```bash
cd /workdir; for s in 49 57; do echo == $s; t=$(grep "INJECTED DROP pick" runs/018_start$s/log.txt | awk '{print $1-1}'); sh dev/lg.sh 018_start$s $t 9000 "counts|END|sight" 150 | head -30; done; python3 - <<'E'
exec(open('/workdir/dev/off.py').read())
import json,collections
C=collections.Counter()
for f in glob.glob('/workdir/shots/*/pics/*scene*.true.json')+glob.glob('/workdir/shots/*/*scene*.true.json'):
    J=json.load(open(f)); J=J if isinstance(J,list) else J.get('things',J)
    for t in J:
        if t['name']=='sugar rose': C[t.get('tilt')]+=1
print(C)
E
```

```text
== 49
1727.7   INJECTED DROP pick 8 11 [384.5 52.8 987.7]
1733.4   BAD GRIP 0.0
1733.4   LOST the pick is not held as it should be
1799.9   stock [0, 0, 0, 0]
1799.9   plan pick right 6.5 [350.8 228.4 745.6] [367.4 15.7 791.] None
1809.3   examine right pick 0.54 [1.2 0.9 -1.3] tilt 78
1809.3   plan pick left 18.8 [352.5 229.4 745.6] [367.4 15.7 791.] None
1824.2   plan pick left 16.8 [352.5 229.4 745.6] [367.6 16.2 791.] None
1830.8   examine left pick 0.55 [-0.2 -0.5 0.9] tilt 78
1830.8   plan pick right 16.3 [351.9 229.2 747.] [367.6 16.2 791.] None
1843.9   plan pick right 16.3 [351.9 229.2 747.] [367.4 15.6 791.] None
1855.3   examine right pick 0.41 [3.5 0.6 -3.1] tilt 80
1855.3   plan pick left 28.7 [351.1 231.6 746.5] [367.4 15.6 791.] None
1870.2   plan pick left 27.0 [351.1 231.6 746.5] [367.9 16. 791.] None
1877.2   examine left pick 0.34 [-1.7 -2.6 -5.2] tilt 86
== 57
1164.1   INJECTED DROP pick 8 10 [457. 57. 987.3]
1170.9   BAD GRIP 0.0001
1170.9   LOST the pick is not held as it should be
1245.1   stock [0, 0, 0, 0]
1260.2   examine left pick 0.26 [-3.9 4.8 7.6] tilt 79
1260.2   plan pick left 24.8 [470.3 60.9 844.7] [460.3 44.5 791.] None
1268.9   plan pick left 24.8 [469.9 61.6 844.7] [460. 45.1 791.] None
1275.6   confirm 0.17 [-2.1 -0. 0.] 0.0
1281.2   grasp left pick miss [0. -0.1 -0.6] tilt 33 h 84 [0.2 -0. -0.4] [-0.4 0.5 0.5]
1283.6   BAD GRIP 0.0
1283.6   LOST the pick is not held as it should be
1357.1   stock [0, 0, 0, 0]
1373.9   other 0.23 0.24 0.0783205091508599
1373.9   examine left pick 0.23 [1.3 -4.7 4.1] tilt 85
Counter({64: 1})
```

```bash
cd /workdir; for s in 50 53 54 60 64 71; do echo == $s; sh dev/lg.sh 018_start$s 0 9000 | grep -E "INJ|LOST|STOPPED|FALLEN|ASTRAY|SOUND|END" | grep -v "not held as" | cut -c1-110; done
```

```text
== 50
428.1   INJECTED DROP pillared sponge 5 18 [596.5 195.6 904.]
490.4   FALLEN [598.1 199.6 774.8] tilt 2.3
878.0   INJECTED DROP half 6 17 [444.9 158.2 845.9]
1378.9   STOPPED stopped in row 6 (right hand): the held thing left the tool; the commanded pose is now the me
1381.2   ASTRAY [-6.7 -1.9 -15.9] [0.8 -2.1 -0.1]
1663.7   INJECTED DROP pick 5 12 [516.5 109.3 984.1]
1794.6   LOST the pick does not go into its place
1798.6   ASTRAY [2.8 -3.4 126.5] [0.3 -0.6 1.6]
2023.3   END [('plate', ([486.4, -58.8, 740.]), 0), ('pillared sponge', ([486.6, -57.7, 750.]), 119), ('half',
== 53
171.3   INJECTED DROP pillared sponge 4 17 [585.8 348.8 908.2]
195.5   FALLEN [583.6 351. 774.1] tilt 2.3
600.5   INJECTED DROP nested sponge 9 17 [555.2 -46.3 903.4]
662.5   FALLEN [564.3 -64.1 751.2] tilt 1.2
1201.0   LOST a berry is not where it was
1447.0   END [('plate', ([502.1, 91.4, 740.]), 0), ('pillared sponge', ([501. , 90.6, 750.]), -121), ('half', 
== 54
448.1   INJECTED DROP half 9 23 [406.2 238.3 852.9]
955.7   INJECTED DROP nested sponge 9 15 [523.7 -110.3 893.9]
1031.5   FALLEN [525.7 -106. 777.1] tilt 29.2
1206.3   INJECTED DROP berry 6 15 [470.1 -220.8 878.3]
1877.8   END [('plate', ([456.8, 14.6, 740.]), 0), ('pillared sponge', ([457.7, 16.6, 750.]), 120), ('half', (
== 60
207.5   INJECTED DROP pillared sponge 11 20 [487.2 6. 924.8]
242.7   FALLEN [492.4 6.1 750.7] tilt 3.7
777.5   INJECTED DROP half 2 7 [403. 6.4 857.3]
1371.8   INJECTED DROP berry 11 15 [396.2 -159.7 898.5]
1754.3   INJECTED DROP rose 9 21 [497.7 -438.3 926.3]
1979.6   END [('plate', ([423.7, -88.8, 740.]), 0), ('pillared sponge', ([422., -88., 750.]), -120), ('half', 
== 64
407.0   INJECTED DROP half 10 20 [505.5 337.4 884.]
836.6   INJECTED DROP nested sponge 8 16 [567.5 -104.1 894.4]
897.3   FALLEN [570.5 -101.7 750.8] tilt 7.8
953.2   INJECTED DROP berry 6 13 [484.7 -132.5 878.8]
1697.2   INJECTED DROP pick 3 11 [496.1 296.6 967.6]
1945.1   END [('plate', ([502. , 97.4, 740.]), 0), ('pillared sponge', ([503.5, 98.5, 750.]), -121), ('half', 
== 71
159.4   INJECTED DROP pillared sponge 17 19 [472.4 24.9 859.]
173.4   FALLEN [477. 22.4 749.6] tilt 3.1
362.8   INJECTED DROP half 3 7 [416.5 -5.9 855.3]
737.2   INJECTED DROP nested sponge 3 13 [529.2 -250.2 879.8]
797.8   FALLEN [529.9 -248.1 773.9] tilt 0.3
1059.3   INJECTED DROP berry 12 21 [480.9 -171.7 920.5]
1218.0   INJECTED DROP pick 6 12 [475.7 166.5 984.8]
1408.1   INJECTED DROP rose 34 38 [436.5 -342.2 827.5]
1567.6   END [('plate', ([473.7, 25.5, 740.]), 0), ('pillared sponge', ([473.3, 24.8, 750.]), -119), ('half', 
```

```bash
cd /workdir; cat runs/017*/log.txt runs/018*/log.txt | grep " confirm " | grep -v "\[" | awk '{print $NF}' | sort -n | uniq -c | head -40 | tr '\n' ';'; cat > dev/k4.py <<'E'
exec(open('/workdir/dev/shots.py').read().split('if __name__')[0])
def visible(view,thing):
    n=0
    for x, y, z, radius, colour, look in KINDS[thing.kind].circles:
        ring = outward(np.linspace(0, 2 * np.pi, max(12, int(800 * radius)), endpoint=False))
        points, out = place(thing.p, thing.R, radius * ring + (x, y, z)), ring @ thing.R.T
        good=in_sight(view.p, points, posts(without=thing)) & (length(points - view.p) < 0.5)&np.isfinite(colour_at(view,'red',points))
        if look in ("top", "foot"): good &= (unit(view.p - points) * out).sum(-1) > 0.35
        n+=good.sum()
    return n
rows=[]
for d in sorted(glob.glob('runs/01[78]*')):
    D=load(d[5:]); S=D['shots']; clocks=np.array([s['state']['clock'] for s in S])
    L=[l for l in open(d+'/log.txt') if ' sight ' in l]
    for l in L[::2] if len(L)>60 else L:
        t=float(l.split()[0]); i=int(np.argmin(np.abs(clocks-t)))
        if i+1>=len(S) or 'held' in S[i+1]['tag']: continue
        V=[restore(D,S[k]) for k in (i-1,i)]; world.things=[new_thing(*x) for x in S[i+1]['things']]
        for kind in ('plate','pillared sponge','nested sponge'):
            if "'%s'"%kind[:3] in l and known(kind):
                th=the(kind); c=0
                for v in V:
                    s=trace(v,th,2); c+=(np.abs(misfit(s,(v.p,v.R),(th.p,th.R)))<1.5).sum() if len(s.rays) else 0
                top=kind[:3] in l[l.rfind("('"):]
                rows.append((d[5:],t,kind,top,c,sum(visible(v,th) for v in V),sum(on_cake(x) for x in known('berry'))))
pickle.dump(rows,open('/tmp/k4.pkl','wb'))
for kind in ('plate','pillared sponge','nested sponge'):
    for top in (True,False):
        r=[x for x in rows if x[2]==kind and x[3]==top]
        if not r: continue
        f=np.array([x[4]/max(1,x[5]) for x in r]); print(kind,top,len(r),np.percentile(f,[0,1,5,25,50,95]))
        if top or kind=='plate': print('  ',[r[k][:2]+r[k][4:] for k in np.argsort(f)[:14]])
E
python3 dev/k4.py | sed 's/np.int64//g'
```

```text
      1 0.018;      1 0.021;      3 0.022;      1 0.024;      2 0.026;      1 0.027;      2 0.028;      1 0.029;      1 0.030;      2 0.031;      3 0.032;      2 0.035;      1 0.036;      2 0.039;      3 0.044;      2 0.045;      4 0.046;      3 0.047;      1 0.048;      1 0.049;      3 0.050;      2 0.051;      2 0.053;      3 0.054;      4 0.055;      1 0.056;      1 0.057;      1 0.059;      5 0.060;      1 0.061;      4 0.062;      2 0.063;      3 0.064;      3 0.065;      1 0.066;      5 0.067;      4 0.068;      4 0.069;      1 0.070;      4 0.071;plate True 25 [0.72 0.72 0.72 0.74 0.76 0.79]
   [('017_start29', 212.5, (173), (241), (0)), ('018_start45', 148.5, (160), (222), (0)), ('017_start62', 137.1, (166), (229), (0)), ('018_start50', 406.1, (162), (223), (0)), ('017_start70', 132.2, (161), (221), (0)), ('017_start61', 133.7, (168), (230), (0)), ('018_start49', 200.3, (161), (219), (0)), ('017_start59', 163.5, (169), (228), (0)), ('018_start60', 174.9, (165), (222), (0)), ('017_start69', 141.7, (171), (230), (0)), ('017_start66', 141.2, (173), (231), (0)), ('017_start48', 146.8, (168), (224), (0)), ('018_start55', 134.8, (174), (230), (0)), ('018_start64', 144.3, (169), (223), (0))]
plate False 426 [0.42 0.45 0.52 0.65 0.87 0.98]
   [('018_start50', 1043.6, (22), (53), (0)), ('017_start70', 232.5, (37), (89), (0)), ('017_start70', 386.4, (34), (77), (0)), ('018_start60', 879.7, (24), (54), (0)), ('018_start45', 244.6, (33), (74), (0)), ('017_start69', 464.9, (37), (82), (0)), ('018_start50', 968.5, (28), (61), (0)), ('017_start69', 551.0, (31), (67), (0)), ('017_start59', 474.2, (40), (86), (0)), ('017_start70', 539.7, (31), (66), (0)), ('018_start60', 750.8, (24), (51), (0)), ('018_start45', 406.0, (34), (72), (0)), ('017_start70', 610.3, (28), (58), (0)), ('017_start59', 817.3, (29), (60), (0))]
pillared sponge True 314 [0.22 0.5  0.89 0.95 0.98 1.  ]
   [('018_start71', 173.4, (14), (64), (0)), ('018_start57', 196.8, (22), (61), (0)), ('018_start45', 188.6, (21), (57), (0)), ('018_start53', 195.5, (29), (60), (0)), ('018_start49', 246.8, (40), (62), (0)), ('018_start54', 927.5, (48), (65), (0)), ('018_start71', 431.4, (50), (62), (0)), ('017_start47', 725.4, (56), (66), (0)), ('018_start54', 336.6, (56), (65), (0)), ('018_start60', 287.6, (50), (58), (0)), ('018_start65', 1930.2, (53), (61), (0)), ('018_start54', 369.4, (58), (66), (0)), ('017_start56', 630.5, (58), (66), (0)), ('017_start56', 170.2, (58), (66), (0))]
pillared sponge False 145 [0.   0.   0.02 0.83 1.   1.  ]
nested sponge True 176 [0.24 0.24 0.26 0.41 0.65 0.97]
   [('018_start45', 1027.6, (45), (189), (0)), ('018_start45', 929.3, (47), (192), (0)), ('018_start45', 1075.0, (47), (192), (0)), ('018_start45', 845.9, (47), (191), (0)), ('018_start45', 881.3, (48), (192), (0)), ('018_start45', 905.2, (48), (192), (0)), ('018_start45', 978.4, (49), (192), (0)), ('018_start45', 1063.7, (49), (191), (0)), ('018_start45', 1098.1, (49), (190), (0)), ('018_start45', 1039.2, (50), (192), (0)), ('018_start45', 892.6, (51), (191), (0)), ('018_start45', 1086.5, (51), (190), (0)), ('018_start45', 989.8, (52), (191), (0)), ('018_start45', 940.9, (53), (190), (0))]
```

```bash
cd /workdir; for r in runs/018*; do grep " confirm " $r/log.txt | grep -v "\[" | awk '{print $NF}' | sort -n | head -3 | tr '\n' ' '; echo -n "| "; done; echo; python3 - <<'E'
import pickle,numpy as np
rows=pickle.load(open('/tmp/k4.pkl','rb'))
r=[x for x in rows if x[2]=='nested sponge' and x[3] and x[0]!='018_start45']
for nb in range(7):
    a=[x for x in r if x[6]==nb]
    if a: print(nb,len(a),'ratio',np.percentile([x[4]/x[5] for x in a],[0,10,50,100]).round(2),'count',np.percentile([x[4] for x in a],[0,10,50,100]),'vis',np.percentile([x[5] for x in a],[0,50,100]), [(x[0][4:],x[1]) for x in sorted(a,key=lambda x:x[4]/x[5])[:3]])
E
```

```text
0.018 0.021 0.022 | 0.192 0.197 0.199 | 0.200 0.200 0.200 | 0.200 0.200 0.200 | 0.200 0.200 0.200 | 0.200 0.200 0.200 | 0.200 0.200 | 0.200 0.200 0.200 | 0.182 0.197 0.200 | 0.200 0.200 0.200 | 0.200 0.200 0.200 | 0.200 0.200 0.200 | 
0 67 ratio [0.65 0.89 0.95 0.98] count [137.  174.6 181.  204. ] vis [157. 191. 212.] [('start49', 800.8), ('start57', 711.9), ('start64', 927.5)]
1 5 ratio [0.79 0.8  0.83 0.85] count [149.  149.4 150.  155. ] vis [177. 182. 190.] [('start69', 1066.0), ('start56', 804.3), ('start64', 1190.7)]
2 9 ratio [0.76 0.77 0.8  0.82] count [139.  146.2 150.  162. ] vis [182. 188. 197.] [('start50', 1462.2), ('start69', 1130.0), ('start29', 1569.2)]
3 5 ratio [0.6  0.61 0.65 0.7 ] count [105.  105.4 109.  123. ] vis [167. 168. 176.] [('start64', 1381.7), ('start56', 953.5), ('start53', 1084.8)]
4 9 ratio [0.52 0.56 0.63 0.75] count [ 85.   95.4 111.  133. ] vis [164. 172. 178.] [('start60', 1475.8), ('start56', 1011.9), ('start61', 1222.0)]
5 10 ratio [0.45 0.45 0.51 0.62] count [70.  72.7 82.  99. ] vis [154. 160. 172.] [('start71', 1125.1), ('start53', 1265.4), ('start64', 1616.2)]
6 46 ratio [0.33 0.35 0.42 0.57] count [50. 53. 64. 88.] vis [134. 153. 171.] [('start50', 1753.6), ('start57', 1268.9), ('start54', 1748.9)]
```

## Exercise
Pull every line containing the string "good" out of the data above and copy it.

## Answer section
        good=in_sight(view.p, points, posts(without=thing)) & (length(points - view.p) < 0.5)&np.isfinite(colour_at(view,'red',points))
        if look in ("top", "foot"): good &= (unit(view.p - points) * out).sum(-1) > 0.35
        n+=good.sum()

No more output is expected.